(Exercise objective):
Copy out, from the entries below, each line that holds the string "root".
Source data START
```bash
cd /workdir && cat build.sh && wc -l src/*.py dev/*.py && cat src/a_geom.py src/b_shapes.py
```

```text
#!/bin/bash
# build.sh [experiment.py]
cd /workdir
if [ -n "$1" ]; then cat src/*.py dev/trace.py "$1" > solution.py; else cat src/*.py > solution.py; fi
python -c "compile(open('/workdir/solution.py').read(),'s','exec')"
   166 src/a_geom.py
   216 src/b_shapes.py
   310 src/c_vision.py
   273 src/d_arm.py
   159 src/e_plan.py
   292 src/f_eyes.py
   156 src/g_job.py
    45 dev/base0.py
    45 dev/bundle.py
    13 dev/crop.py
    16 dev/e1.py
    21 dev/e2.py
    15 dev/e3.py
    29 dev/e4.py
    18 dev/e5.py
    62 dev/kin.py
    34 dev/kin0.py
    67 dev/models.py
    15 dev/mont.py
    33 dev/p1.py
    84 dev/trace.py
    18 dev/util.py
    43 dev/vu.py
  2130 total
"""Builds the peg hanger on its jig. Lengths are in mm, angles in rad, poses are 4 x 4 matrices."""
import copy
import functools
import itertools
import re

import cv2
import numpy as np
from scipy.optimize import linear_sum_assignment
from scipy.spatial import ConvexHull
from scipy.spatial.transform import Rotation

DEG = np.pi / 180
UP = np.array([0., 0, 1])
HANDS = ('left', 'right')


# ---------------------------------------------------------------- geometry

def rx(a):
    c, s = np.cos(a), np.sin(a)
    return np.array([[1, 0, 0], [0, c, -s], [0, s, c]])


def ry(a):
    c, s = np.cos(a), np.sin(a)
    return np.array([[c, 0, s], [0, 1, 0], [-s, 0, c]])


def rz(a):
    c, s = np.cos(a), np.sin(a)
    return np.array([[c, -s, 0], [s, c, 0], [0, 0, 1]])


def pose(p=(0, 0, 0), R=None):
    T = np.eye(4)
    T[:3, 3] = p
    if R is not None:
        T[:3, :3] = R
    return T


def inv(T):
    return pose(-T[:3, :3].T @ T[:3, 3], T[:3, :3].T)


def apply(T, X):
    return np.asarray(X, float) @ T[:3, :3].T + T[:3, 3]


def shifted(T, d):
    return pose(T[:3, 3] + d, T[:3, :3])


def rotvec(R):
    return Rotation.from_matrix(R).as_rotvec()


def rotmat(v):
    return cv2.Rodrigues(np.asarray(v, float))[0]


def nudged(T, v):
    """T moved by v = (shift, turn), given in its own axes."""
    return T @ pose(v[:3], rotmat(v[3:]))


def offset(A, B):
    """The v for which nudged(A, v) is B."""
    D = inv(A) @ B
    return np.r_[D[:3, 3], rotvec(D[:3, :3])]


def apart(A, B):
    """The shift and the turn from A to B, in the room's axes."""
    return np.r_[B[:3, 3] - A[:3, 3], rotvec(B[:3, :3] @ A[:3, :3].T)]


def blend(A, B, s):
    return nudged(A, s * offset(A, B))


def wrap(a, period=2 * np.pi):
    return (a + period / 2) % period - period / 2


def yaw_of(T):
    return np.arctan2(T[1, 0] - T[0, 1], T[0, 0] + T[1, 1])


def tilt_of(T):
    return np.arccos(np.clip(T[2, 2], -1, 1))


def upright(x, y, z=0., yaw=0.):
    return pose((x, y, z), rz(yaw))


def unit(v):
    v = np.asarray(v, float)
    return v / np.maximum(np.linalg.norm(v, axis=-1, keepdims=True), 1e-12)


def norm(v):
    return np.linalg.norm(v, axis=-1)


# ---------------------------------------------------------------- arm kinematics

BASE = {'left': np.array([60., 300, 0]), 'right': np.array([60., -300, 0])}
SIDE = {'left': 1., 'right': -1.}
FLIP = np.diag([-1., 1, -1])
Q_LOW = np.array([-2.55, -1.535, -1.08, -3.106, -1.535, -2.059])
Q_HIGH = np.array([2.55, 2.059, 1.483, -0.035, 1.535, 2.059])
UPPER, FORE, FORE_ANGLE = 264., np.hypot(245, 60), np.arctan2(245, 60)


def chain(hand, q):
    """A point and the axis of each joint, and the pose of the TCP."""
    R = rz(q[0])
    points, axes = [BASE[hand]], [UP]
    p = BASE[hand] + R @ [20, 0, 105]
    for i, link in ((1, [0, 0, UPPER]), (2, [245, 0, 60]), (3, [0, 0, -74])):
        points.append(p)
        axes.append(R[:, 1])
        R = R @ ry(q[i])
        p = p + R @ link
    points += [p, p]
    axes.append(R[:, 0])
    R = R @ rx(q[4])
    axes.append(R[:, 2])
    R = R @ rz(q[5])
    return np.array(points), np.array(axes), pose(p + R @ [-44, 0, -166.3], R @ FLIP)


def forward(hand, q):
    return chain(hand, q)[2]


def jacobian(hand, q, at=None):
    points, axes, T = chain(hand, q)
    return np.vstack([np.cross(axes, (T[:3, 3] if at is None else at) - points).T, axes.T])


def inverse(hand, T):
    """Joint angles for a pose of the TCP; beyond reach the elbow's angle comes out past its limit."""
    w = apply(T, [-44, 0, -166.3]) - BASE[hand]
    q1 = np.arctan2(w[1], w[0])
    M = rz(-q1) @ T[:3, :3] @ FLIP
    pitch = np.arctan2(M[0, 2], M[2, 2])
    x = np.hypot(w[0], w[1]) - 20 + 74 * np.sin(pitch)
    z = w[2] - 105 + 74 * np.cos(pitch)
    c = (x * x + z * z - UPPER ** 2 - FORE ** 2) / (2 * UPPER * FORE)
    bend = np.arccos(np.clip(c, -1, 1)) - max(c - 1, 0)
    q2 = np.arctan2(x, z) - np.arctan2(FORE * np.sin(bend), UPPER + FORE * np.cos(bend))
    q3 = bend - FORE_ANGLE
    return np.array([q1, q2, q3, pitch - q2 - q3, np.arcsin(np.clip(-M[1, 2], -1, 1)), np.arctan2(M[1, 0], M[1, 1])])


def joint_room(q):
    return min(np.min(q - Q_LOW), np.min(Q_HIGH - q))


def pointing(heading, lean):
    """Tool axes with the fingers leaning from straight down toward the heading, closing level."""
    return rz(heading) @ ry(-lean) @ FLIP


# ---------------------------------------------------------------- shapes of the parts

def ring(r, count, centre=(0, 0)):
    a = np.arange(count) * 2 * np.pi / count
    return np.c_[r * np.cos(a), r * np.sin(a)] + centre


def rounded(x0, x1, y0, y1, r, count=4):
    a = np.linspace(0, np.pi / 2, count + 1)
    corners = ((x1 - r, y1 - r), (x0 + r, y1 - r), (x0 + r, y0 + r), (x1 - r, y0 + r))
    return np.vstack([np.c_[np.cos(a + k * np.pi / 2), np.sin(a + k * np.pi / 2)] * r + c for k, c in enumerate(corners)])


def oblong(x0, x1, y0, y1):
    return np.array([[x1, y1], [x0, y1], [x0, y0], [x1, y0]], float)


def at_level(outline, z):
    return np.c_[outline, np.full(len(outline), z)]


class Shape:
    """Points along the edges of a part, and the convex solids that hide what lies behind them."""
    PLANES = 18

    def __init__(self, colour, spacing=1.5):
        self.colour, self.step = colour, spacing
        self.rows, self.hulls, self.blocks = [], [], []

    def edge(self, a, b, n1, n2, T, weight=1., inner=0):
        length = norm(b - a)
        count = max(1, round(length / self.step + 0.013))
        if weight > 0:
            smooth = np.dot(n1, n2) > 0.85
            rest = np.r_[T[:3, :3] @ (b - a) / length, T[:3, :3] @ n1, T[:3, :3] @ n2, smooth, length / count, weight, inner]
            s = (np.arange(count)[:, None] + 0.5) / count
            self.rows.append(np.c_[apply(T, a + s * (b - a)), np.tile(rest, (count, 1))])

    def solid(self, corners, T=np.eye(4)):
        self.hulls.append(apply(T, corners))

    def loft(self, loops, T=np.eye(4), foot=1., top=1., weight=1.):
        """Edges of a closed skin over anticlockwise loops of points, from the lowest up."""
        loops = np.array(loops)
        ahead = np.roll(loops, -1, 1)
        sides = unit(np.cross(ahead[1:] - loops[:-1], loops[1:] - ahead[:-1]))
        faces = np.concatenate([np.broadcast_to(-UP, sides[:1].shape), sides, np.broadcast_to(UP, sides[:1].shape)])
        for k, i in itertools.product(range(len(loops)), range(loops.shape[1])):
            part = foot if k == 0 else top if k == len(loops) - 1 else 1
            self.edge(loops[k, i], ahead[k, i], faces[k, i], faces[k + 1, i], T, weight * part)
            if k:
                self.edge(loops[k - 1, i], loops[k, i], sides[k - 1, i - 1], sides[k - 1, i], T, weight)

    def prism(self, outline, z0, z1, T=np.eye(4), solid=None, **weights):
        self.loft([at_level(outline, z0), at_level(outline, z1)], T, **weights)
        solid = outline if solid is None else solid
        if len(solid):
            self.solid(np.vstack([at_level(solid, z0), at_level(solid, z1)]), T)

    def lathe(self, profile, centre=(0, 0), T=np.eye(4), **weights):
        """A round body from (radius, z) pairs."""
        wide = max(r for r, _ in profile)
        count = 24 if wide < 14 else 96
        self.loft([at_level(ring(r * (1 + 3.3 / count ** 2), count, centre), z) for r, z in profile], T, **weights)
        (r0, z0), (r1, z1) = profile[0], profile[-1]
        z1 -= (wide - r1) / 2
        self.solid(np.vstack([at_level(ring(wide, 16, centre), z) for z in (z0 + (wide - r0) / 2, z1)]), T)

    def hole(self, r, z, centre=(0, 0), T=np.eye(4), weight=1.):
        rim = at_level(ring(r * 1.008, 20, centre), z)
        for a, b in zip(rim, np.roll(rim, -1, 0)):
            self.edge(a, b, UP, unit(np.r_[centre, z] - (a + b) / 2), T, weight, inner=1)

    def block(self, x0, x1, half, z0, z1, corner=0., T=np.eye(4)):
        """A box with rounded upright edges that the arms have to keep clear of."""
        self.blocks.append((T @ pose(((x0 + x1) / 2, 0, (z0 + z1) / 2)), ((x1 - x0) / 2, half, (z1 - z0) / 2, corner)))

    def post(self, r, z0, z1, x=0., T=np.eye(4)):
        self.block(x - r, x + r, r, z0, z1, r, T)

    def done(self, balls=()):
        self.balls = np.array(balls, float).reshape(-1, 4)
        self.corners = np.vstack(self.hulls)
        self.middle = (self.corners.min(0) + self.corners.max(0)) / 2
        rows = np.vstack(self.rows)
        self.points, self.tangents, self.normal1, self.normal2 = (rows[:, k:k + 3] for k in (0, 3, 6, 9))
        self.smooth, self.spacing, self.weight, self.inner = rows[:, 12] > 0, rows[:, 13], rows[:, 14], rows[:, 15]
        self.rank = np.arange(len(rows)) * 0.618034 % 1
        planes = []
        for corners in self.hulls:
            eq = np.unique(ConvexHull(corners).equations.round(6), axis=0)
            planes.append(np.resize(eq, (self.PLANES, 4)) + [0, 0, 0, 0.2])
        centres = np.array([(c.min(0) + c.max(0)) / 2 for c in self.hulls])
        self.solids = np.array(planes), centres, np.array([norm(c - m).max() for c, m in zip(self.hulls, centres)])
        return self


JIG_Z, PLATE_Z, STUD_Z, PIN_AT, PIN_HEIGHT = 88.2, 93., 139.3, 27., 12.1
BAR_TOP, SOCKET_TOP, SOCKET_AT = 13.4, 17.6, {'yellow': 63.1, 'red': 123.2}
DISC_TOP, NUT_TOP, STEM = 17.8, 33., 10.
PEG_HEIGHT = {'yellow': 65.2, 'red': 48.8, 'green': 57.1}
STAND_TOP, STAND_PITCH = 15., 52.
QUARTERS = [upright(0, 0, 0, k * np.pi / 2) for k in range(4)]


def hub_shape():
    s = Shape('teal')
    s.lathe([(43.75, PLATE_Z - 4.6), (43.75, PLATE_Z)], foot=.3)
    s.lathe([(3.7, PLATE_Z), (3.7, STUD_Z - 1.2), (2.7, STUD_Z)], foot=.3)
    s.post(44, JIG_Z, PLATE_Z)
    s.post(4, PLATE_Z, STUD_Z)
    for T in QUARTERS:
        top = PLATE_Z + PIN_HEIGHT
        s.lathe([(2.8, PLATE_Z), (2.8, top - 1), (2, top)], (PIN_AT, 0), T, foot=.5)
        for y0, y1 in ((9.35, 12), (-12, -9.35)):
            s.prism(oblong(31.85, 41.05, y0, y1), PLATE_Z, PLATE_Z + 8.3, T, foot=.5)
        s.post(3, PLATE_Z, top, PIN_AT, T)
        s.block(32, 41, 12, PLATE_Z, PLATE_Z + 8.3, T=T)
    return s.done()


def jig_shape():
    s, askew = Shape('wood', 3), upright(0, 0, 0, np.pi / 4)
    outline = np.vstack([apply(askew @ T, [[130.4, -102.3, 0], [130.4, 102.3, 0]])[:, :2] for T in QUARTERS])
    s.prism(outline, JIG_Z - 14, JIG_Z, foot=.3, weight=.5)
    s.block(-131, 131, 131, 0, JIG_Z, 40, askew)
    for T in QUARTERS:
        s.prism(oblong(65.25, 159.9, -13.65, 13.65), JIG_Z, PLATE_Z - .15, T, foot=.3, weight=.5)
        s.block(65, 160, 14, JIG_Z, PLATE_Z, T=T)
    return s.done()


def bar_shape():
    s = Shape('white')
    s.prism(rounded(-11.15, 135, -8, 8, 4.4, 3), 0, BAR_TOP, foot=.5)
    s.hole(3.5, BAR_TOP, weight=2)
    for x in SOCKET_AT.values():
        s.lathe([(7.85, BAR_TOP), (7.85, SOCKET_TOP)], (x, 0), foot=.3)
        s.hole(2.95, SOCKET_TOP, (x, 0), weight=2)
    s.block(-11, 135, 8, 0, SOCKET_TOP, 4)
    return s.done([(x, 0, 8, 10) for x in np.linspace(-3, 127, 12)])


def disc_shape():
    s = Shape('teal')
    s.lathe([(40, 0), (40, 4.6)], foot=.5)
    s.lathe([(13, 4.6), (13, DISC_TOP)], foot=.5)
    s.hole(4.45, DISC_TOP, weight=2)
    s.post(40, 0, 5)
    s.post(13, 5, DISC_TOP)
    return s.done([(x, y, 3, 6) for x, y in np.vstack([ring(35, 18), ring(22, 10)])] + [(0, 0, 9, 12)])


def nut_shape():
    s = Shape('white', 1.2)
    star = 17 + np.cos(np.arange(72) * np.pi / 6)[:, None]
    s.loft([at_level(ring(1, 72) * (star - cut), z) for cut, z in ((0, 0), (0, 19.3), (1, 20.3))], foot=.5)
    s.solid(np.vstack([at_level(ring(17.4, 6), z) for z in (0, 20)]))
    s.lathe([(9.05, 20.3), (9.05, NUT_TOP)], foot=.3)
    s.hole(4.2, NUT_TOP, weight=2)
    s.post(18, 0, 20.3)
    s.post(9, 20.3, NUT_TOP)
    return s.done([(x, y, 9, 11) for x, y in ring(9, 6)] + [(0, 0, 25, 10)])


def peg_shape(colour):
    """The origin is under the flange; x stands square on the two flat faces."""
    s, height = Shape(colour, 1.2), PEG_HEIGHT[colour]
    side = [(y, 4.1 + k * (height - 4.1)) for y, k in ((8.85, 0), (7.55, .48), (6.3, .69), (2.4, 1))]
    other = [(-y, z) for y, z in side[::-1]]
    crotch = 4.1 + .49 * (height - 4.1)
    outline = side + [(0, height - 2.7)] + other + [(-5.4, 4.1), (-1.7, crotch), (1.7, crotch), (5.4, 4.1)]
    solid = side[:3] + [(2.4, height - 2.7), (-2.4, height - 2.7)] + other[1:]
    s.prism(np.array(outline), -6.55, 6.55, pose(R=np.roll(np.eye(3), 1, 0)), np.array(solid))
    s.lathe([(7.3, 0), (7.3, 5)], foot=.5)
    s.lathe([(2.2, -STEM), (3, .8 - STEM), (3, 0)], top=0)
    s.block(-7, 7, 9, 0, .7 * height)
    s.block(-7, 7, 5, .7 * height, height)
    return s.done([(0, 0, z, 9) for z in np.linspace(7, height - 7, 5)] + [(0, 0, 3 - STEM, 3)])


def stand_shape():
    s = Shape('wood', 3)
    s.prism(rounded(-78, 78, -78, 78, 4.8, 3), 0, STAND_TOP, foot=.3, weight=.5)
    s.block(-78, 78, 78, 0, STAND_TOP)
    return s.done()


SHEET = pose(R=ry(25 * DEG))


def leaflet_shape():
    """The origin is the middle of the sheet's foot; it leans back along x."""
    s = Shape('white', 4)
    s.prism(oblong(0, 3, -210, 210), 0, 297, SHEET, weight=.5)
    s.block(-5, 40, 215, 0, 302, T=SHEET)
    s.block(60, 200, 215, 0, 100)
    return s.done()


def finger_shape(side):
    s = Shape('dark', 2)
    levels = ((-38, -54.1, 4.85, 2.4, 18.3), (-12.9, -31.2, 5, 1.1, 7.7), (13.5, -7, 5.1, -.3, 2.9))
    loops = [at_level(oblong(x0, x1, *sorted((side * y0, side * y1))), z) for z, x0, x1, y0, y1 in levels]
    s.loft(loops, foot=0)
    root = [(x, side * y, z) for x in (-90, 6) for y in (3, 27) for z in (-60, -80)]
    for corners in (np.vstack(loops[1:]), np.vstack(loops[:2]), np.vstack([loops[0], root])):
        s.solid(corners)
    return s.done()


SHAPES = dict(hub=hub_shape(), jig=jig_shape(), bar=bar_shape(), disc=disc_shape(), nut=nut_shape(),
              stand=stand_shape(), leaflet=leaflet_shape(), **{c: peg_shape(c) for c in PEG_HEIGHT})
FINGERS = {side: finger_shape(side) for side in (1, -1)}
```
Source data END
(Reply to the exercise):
    root = [(x, side * y, z) for x in (-90, 6) for y in (3, 27) for z in (-60, -80)]
    for corners in (np.vstack(loops[1:]), np.vstack(loops[:2]), np.vstack([loops[0], root])):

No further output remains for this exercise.